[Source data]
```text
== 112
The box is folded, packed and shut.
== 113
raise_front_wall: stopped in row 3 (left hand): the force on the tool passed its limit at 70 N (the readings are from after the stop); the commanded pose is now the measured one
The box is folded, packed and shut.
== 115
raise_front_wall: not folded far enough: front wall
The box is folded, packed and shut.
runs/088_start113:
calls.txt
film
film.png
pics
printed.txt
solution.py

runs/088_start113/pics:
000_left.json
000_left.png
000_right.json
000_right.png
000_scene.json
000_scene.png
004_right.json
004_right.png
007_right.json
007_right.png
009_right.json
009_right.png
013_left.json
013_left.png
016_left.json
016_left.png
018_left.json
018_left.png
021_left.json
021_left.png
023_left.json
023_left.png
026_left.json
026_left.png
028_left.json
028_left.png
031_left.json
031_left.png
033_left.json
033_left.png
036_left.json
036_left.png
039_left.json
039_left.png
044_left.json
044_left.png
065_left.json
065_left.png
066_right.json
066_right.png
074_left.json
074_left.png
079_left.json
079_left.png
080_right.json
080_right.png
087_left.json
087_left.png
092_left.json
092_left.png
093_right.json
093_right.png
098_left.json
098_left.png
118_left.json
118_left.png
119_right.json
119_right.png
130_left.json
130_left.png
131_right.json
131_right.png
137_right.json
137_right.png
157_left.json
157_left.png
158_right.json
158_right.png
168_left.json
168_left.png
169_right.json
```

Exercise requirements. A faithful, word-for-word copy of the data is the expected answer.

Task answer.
```text
== 112
The box is folded, packed and shut.
== 113
raise_front_wall: stopped in row 3 (left hand): the force on the tool passed its limit at 70 N (the readings are from after the stop); the commanded pose is now the measured one
The box is folded, packed and shut.
== 115
raise_front_wall: not folded far enough: front wall
The box is folded, packed and shut.
runs/088_start113:
calls.txt
film
film.png
pics
printed.txt
solution.py

runs/088_start113/pics:
000_left.json
000_left.png
000_right.json
000_right.png
000_scene.json
000_scene.png
004_right.json
004_right.png
007_right.json
007_right.png
009_right.json
009_right.png
013_left.json
013_left.png
016_left.json
016_left.png
018_left.json
018_left.png
021_left.json
021_left.png
023_left.json
023_left.png
026_left.json
026_left.png
028_left.json
028_left.png
031_left.json
031_left.png
033_left.json
033_left.png
036_left.json
036_left.png
039_left.json
039_left.png
044_left.json
044_left.png
065_left.json
065_left.png
066_right.json
066_right.png
074_left.json
074_left.png
079_left.json
079_left.png
080_right.json
080_right.png
087_left.json
087_left.png
092_left.json
092_left.png
093_right.json
093_right.png
098_left.json
098_left.png
118_left.json
118_left.png
119_right.json
119_right.png
130_left.json
130_left.png
131_right.json
131_right.png
137_right.json
137_right.png
157_left.json
157_left.png
158_right.json
158_right.png
168_left.json
168_left.png
169_right.json
```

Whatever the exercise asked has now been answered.